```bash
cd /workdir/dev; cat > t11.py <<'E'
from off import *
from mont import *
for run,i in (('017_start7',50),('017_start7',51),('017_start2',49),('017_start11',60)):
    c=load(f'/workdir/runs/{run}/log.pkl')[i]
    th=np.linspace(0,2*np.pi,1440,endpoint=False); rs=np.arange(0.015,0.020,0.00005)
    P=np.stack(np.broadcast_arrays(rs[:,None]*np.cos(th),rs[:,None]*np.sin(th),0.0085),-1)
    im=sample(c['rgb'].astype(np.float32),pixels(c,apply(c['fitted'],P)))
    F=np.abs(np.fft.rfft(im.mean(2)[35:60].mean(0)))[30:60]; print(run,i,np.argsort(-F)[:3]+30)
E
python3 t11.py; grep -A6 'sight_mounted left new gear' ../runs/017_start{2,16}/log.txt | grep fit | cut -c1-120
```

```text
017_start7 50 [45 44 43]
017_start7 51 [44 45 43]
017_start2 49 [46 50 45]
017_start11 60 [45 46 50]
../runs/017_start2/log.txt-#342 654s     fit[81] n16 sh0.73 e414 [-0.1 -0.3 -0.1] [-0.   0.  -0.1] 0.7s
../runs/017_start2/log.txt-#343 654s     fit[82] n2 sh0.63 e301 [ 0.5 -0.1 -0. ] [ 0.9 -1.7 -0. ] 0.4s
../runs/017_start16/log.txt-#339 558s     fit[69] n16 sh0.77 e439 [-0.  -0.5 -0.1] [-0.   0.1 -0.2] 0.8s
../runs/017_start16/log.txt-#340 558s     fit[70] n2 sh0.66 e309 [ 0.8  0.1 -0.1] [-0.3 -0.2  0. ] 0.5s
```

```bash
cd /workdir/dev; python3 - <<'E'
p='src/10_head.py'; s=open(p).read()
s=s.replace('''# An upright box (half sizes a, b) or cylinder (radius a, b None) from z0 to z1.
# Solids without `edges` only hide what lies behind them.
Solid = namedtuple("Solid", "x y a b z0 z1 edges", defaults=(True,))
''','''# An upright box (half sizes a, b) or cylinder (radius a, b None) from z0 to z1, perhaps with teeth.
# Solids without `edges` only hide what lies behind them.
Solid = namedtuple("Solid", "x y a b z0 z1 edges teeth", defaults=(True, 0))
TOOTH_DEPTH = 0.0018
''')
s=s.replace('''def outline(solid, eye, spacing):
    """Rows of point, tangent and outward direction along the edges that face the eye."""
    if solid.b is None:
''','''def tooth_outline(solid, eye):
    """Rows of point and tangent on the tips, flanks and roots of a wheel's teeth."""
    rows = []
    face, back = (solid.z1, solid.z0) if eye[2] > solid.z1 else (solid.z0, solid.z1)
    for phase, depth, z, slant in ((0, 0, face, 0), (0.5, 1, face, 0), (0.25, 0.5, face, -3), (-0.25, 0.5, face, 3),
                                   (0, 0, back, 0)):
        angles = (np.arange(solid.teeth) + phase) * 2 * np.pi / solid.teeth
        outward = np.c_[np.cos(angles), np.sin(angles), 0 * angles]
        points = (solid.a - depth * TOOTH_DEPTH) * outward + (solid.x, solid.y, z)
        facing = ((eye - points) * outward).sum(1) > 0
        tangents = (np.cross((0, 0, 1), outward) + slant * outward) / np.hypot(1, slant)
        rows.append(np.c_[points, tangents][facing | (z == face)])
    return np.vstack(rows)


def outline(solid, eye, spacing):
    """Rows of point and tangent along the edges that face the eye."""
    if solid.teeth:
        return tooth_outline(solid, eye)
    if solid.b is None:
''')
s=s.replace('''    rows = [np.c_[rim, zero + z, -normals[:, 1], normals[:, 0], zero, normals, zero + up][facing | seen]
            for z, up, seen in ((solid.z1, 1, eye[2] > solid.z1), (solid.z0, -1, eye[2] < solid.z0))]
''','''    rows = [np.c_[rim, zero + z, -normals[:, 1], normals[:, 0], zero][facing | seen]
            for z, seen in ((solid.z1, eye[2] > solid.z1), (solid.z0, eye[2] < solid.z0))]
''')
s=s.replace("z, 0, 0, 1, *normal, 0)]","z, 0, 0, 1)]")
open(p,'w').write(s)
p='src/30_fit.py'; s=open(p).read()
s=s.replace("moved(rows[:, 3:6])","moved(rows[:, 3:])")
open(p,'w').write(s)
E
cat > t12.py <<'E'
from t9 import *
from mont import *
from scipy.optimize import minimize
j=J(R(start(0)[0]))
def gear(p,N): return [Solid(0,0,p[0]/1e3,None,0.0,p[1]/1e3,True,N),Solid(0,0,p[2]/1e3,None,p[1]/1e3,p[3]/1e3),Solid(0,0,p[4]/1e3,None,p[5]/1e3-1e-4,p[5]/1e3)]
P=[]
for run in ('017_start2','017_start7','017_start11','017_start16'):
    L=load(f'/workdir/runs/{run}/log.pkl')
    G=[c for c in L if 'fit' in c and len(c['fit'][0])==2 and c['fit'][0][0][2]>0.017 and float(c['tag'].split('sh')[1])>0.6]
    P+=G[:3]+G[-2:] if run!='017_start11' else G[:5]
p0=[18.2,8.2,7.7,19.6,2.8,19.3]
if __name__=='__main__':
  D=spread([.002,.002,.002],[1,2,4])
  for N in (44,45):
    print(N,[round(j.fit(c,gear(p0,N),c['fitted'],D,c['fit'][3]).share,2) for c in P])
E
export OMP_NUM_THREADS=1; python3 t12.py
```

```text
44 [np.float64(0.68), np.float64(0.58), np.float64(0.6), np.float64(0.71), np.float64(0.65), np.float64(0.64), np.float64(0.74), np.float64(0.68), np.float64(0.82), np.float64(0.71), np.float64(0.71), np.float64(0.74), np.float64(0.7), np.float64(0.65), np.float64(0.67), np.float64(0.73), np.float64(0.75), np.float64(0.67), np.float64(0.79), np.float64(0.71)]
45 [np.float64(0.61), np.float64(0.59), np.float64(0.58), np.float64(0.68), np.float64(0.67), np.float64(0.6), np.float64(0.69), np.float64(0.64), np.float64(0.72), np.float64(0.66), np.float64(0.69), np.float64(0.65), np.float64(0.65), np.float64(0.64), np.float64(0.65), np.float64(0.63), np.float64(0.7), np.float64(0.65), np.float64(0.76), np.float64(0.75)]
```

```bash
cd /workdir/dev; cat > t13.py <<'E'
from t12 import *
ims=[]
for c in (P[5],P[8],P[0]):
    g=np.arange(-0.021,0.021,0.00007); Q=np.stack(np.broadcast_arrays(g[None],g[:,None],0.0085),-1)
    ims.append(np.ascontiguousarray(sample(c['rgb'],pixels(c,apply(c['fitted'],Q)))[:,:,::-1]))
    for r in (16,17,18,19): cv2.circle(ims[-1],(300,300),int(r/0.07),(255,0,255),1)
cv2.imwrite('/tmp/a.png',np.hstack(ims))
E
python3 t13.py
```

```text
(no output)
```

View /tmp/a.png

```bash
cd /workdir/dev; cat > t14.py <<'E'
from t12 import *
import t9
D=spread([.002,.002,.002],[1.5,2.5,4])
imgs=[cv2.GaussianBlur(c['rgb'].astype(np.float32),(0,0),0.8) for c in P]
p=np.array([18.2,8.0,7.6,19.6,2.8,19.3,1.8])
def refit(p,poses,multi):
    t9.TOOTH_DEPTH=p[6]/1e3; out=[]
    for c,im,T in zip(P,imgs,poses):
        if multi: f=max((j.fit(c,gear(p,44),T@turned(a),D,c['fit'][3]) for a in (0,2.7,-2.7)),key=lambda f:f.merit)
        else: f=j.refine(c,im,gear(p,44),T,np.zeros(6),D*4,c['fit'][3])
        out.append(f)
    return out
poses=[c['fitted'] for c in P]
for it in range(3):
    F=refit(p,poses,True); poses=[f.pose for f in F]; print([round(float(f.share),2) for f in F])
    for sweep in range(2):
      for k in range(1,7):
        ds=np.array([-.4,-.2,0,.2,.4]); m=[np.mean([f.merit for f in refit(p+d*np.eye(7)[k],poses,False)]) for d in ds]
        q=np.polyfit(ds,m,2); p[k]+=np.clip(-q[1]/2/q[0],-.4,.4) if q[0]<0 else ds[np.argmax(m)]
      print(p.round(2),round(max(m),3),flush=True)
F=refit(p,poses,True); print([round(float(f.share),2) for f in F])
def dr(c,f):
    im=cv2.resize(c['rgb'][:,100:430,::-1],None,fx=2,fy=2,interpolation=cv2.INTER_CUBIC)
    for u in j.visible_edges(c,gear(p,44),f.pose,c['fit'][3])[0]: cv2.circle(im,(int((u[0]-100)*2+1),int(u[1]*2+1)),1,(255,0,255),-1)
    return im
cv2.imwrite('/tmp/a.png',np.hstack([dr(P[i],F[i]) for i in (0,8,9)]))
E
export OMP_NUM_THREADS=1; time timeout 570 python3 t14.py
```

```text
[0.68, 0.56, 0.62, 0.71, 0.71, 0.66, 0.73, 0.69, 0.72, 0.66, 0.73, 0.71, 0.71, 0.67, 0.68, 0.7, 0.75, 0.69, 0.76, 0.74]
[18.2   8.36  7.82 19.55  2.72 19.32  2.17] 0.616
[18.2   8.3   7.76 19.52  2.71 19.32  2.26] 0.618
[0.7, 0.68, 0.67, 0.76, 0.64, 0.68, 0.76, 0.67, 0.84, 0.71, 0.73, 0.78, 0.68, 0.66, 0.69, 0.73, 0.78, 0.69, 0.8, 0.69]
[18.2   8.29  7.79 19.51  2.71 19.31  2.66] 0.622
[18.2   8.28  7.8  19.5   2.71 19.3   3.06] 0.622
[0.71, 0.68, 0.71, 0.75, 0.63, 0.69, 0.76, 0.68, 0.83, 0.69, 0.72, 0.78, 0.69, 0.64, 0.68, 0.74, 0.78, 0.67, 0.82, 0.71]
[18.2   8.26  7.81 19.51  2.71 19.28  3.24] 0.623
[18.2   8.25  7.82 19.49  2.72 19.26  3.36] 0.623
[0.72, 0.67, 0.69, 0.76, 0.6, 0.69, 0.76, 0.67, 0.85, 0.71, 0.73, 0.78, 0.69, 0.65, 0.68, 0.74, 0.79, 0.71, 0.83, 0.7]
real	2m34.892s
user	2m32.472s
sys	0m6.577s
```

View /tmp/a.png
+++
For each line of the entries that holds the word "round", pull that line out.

    print(N,[round(j.fit(c,gear(p0,N),c['fitted'],D,c['fit'][3]).share,2) for c in P])
    F=refit(p,poses,True); poses=[f.pose for f in F]; print([round(float(f.share),2) for f in F])
      print(p.round(2),round(max(m),3),flush=True)
F=refit(p,poses,True); print([round(float(f.share),2) for f in F])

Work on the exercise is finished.